Proposed regulations in the new NPRM expand the documentation ED would consider when borrowers file for false certification discharge. The regulations would also enable groups of borrowers who had experienced the same behavior by their institutions to receive discharges of their federal student loans.
Public Service Loan Forgiveness (PSLF). Recognizing longstanding procedural problems with the Public Service Loan Forgiveness program, last fall ED established a temporary expanded PSLF program to enable qualifying borrowers to receive credit for missed payments and benefits according to PSLF’s original intent. As of this writing, the expanded program is set to expire at the end of October 2022.
In the proposed regulations, the Department seeks to “improve the application process, expand what counts as an eligible monthly payment, expand the definition of full-time employment, and provide additional clarifying definitions of public service employment to reduce confusion and to clearly establish the definitions of qualifying employment for borrowers.”

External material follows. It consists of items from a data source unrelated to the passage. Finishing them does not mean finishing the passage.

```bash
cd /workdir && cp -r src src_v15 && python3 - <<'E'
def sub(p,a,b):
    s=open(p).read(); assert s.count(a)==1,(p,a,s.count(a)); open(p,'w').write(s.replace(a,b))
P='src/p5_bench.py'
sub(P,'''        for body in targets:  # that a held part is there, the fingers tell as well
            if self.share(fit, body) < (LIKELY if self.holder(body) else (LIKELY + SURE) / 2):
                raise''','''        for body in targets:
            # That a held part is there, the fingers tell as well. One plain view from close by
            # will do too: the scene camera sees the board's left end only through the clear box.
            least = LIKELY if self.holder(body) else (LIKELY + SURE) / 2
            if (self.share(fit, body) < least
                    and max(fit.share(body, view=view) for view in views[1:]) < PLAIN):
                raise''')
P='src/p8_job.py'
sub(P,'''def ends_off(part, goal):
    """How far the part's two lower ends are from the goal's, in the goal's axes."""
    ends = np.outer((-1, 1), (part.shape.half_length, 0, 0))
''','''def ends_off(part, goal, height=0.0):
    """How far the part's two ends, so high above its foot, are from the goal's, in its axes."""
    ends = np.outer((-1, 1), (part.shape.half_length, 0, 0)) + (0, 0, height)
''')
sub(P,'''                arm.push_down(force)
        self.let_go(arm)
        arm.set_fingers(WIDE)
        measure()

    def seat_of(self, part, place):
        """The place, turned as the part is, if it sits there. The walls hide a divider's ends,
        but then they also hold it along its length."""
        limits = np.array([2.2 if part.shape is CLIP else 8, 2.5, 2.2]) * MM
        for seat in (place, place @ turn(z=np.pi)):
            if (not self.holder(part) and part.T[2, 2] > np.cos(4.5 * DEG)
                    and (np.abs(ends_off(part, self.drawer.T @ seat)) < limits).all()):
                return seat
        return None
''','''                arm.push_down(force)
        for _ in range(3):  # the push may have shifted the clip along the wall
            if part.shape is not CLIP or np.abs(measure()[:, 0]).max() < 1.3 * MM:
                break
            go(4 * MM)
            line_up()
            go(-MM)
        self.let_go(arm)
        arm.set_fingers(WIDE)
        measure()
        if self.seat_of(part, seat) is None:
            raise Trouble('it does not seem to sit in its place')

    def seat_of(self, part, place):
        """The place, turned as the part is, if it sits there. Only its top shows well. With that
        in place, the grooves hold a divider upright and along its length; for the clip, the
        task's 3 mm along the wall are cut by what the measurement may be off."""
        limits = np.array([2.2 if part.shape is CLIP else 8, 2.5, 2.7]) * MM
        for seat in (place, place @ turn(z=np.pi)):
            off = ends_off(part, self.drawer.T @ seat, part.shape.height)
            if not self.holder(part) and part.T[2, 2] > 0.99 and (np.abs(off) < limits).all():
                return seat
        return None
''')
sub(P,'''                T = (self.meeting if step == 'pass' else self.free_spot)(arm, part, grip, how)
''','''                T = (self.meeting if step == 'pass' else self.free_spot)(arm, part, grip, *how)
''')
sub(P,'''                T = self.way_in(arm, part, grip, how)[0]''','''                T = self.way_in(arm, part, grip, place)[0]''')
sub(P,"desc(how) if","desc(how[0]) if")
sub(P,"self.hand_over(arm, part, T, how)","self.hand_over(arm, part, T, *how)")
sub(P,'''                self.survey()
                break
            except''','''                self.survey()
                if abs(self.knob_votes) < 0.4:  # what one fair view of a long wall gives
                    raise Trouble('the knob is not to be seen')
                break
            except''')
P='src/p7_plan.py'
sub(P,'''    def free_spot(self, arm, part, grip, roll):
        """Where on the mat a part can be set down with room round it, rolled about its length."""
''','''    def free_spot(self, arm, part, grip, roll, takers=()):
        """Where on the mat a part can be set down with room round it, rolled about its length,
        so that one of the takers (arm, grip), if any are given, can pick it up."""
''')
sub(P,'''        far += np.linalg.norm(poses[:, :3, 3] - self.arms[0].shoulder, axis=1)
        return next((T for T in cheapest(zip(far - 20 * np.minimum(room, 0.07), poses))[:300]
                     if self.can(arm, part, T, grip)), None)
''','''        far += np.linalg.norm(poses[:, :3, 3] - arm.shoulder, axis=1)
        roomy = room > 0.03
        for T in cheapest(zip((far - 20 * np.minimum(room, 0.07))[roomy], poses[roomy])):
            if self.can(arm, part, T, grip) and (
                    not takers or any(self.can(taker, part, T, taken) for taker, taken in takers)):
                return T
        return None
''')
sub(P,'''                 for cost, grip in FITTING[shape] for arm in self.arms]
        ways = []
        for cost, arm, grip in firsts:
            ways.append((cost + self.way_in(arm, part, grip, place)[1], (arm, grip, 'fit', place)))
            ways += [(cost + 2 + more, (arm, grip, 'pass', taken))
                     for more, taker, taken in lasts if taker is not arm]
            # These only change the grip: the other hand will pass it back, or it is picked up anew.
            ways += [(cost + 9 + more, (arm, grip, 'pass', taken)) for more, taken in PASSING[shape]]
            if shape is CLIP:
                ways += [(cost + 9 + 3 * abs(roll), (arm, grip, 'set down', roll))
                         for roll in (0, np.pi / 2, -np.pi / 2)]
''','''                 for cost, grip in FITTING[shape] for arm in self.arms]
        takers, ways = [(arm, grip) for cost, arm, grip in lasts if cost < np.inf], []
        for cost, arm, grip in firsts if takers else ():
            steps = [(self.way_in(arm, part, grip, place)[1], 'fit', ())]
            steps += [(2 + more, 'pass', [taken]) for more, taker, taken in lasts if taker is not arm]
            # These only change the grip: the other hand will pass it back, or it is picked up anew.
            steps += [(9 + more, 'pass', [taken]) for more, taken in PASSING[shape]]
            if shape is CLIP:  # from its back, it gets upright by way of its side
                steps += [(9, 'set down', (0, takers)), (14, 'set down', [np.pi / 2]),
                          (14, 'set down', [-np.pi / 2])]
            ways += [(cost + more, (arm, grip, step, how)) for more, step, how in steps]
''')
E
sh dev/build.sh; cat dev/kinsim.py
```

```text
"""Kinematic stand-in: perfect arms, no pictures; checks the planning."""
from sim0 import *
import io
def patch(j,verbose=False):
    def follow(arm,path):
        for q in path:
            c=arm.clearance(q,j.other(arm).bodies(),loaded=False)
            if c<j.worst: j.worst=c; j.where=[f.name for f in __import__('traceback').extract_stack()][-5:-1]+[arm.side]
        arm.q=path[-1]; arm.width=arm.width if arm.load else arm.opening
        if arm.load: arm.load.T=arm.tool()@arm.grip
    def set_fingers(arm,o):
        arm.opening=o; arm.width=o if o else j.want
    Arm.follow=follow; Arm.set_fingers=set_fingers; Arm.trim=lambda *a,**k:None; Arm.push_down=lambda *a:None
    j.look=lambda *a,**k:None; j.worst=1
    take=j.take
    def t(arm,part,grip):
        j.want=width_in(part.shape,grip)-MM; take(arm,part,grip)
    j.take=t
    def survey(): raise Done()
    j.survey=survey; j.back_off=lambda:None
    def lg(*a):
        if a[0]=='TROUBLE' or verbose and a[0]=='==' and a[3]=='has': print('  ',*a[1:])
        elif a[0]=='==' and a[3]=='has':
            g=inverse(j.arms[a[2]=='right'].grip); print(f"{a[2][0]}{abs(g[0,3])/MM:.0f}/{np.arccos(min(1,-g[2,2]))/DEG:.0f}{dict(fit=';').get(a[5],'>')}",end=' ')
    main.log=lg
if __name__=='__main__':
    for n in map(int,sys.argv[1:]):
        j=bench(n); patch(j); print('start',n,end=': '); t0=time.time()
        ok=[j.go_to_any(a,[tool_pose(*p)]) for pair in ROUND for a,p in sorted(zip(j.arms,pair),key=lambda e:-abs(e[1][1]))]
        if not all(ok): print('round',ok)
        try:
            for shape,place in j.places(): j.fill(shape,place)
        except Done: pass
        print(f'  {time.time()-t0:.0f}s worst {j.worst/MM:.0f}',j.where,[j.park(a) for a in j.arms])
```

Interest Capitalization. Fall 2021 negotiators reached consensus on proposed language to stop the practice of capitalizing student loan interest—which effectively increases the cost of borrowing—for all actions apart from those required by law. These changes would decrease growth rates for borrowers’ principal balances over time.
How to Weigh In
Between now and August 12, anyone interested in submitting comments on aspects of the NPRM can do so via a portal set up by the federal government. ED officials will review and respond to the comments when the Department publishes final versions of the rules later this year.